Which companies can grow their profits in 2012?
We may be facing a low growth economy, but there are still companies increasing their profits, just not always where you expect to find them, writes Stephen Message, manager of the Old Mutual Equity Income fund.
In an environment of low economic growth and subdued levels of consumer confidence, as we are currently witnessing in the UK, the task of growing profits for many businesses becomes increasingly challenging.
The recent profit warning from Tesco is a good example. In our view, it indicates the high level of competition in the food retail sector.
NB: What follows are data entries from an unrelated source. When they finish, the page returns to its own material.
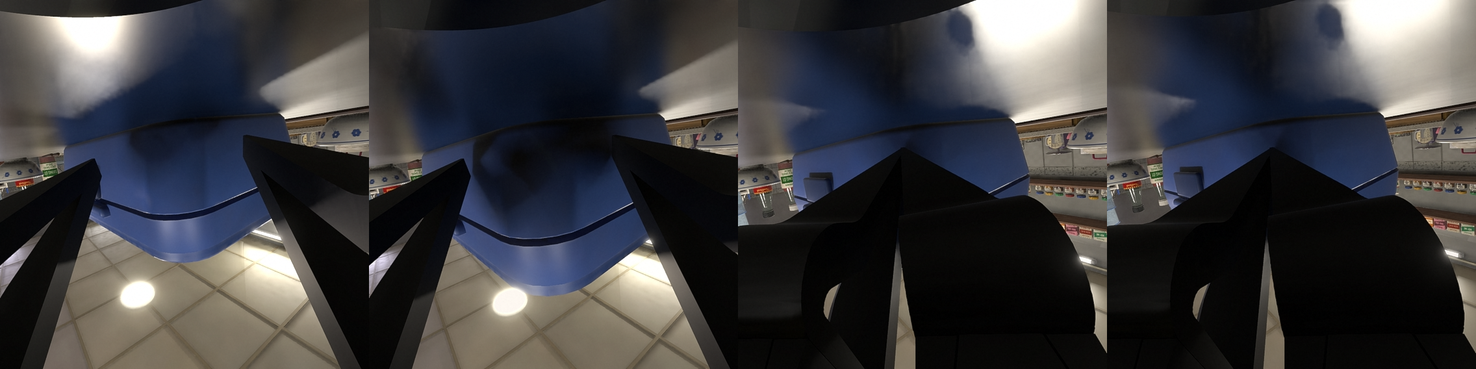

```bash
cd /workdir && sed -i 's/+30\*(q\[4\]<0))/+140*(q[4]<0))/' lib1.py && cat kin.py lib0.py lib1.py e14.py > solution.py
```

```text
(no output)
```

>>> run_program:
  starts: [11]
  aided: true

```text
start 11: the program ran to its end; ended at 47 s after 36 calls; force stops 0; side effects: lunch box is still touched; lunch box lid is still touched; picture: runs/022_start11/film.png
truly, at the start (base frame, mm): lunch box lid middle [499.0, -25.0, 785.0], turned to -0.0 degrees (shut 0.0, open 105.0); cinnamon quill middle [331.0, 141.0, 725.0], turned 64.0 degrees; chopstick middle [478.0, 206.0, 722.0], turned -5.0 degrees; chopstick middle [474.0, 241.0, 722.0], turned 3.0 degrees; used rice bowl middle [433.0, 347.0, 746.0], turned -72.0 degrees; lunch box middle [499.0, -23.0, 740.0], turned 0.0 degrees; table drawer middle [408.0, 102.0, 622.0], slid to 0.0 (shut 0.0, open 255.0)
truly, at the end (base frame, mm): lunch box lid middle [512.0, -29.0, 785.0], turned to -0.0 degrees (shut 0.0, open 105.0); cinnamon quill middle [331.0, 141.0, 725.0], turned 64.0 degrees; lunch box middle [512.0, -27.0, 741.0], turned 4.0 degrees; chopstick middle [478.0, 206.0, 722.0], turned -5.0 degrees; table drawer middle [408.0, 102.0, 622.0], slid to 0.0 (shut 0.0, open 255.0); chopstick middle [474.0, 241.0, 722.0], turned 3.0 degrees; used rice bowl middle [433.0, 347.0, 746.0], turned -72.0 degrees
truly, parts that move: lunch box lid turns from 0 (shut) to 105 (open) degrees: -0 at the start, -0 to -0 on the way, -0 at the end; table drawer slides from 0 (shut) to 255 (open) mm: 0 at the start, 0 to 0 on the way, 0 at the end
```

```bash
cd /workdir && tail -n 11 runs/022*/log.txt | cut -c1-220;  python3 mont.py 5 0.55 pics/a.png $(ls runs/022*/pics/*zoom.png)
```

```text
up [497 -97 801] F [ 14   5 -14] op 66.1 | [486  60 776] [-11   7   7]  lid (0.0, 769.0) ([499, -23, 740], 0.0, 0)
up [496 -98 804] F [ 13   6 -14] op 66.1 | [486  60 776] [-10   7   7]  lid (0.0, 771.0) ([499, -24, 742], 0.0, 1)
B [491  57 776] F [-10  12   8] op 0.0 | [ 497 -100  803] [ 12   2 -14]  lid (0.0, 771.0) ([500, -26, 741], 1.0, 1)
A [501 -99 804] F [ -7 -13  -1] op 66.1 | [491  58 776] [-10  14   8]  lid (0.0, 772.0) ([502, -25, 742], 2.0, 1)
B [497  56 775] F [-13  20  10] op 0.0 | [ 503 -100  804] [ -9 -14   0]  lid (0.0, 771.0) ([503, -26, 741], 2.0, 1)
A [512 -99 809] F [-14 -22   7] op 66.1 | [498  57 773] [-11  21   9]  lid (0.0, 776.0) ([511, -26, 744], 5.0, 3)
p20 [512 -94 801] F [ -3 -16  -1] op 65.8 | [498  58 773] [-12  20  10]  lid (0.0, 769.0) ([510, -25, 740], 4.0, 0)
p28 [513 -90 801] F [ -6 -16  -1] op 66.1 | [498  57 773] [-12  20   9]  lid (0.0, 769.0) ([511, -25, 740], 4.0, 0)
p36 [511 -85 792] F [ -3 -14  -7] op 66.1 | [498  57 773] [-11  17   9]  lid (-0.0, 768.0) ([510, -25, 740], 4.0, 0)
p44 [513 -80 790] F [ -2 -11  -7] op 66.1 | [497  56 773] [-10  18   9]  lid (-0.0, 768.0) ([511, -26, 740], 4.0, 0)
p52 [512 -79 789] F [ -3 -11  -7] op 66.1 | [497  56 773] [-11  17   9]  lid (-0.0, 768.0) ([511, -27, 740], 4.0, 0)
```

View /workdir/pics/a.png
Whilst many would consider this sector to be fairly defensive in nature given that demand for food does not fluctuate materially, competition is fierce and retailers have to work hard to win their share of consumer spending through a range of promotions and offers.
Unfortunately, cutting prices to win business often means lower profits, and in Tesco’s case, a tougher than expected festive sales period ultimately wiped almost £5bn off the company’s value.
The food retail industry has been successful in growing profits over the past decade through expansion of their selling space, improvement in supply chain efficiencies, diversification into non-food and also previously through a more buoyant consumer.
Given that it feels we are at a saturation point in terms of selling space (Tesco highlighted it will build fewer out of town megastores), and a more price conscious shopper, it seem likely that it will be more difficult for the industry to enjoy the rates of growth that it has in the past and we currently have little exposure to this area in our portfolio.
In a mature market with acommoditised product offering you can often only charge as much as the cheapest competitor. Another industry cutting prices at the moment is the domestic energy sector.
EDF Energy recently announced it would be reducing its gas bills to its customers by 5%. In order to hold on to their customers we imagine the other energy suppliers will follow suit, which could have implications for the profits at UK listed energy suppliers SSE and Centrica.
The dynamic in this industry is similar to that in food retail; a sector dominated by a few large players where demand for the end-product is fairly robust. However the pricing environment is challenging putting pressure on industry profits. Therefore we also have little exposure to the utility sector.
While we think life will be tough for some of the businesses operating in the food and energy retail space, we are still able to find a number of interesting investment opportunities operating in the UK that can continue to deliver healthy levels of profit growth.